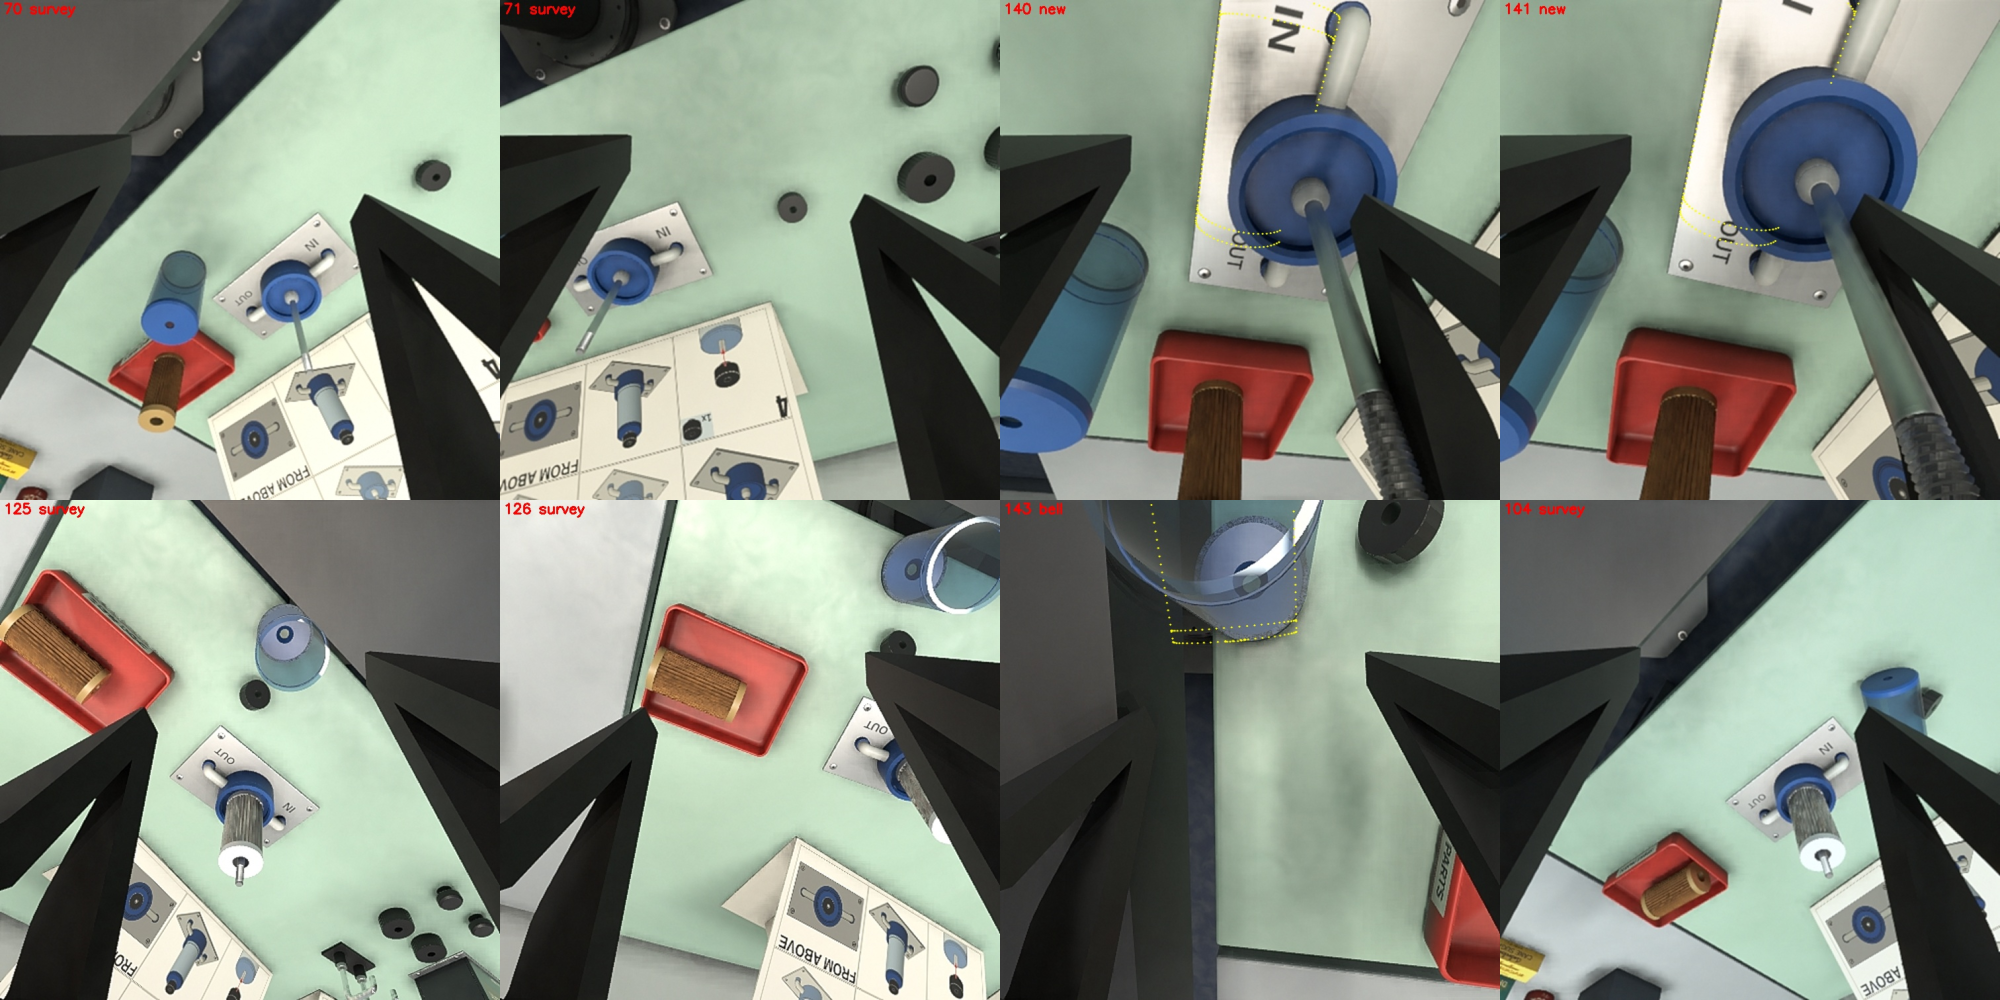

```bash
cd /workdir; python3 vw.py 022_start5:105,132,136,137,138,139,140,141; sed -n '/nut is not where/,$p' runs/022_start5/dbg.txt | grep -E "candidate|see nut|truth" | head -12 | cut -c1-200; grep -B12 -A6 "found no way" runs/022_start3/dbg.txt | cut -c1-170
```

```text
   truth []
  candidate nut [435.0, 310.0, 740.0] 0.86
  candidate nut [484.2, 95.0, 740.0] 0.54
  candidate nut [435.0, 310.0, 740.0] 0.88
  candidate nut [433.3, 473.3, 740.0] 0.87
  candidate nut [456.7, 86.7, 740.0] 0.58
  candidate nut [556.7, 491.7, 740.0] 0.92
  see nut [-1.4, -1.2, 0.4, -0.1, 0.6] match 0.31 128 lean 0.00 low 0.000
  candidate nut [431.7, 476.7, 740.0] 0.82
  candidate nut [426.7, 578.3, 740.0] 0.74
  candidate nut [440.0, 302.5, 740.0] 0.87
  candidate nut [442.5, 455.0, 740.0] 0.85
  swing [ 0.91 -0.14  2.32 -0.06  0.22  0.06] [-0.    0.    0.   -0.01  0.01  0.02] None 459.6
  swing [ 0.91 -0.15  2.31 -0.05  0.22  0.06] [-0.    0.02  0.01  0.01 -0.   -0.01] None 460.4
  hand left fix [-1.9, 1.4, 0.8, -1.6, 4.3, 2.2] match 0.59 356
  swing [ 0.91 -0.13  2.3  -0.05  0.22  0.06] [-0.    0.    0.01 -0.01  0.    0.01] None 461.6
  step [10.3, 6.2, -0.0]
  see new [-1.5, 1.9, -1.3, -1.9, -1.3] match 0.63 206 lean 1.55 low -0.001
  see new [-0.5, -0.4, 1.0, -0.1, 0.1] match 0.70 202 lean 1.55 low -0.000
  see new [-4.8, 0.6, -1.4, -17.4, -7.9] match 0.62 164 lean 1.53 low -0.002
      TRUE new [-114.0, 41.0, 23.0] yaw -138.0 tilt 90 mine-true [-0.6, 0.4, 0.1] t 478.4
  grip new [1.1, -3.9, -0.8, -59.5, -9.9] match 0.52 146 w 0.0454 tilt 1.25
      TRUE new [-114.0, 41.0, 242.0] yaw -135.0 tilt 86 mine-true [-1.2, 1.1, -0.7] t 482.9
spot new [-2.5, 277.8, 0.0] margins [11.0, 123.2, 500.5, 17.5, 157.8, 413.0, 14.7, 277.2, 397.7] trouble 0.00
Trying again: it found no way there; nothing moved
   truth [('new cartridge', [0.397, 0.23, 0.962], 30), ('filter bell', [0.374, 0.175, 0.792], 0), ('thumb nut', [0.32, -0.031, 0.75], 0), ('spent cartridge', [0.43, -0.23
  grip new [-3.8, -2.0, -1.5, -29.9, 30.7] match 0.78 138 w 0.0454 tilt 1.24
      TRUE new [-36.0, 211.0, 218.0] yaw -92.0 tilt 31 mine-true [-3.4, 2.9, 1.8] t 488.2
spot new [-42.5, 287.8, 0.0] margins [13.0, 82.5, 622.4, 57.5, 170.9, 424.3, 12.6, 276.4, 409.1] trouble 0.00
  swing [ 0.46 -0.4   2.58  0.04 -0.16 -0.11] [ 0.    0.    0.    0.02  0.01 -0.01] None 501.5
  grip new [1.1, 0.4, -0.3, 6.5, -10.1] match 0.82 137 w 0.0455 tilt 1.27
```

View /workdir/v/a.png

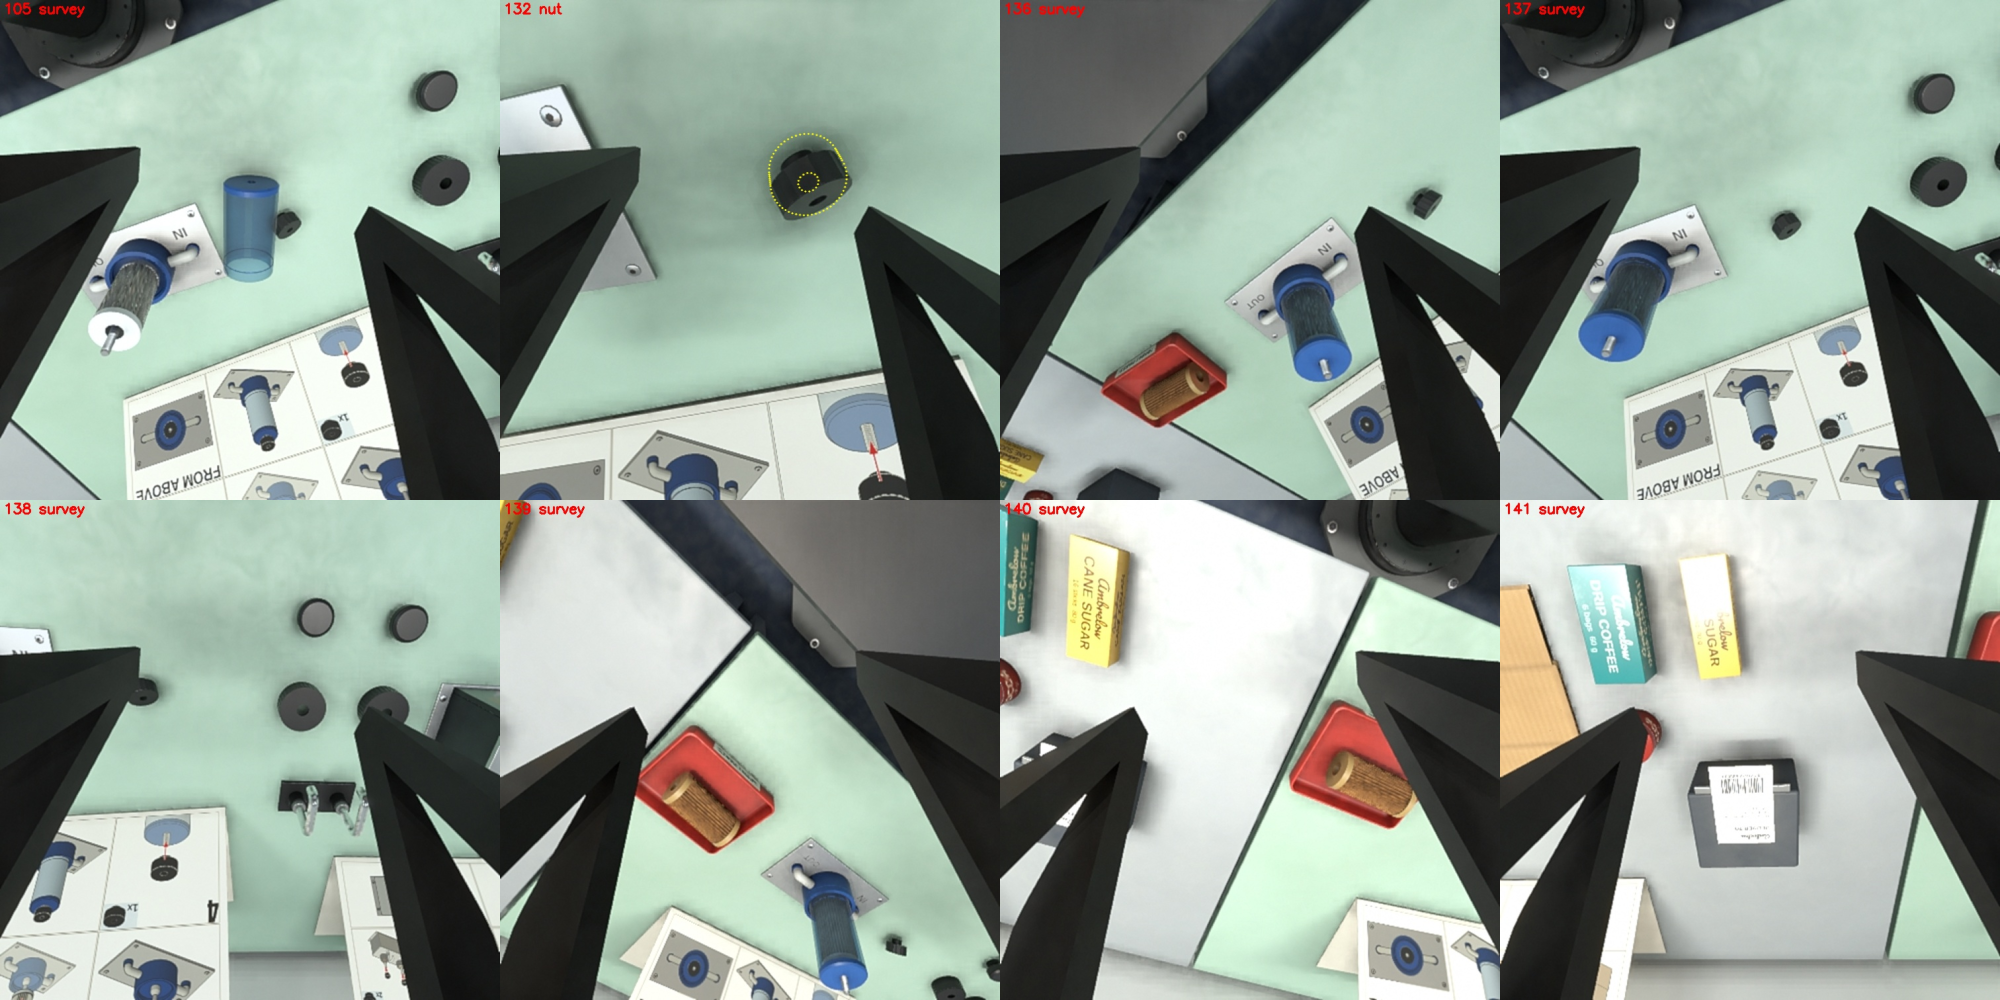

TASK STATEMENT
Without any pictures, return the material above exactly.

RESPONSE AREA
```bash
cd /workdir; python3 vw.py 022_start5:105,132,136,137,138,139,140,141; sed -n '/nut is not where/,$p' runs/022_start5/dbg.txt | grep -E "candidate|see nut|truth" | head -12 | cut -c1-200; grep -B12 -A6 "found no way" runs/022_start3/dbg.txt | cut -c1-170
```

```text
   truth []
  candidate nut [435.0, 310.0, 740.0] 0.86
  candidate nut [484.2, 95.0, 740.0] 0.54
  candidate nut [435.0, 310.0, 740.0] 0.88
  candidate nut [433.3, 473.3, 740.0] 0.87
  candidate nut [456.7, 86.7, 740.0] 0.58
  candidate nut [556.7, 491.7, 740.0] 0.92
  see nut [-1.4, -1.2, 0.4, -0.1, 0.6] match 0.31 128 lean 0.00 low 0.000
  candidate nut [431.7, 476.7, 740.0] 0.82
  candidate nut [426.7, 578.3, 740.0] 0.74
  candidate nut [440.0, 302.5, 740.0] 0.87
  candidate nut [442.5, 455.0, 740.0] 0.85
  swing [ 0.91 -0.14  2.32 -0.06  0.22  0.06] [-0.    0.    0.   -0.01  0.01  0.02] None 459.6
  swing [ 0.91 -0.15  2.31 -0.05  0.22  0.06] [-0.    0.02  0.01  0.01 -0.   -0.01] None 460.4
  hand left fix [-1.9, 1.4, 0.8, -1.6, 4.3, 2.2] match 0.59 356
  swing [ 0.91 -0.13  2.3  -0.05  0.22  0.06] [-0.    0.    0.01 -0.01  0.    0.01] None 461.6
  step [10.3, 6.2, -0.0]
  see new [-1.5, 1.9, -1.3, -1.9, -1.3] match 0.63 206 lean 1.55 low -0.001
  see new [-0.5, -0.4, 1.0, -0.1, 0.1] match 0.70 202 lean 1.55 low -0.000
  see new [-4.8, 0.6, -1.4, -17.4, -7.9] match 0.62 164 lean 1.53 low -0.002
      TRUE new [-114.0, 41.0, 23.0] yaw -138.0 tilt 90 mine-true [-0.6, 0.4, 0.1] t 478.4
  grip new [1.1, -3.9, -0.8, -59.5, -9.9] match 0.52 146 w 0.0454 tilt 1.25
      TRUE new [-114.0, 41.0, 242.0] yaw -135.0 tilt 86 mine-true [-1.2, 1.1, -0.7] t 482.9
spot new [-2.5, 277.8, 0.0] margins [11.0, 123.2, 500.5, 17.5, 157.8, 413.0, 14.7, 277.2, 397.7] trouble 0.00
Trying again: it found no way there; nothing moved
   truth [('new cartridge', [0.397, 0.23, 0.962], 30), ('filter bell', [0.374, 0.175, 0.792], 0), ('thumb nut', [0.32, -0.031, 0.75], 0), ('spent cartridge', [0.43, -0.23
  grip new [-3.8, -2.0, -1.5, -29.9, 30.7] match 0.78 138 w 0.0454 tilt 1.24
      TRUE new [-36.0, 211.0, 218.0] yaw -92.0 tilt 31 mine-true [-3.4, 2.9, 1.8] t 488.2
spot new [-42.5, 287.8, 0.0] margins [13.0, 82.5, 622.4, 57.5, 170.9, 424.3, 12.6, 276.4, 409.1] trouble 0.00
  swing [ 0.46 -0.4   2.58  0.04 -0.16 -0.11] [ 0.    0.    0.    0.02  0.01 -0.01] None 501.5
  grip new [1.1, 0.4, -0.3, 6.5, -10.1] match 0.82 137 w 0.0455 tilt 1.27
```

View /workdir/v/a.png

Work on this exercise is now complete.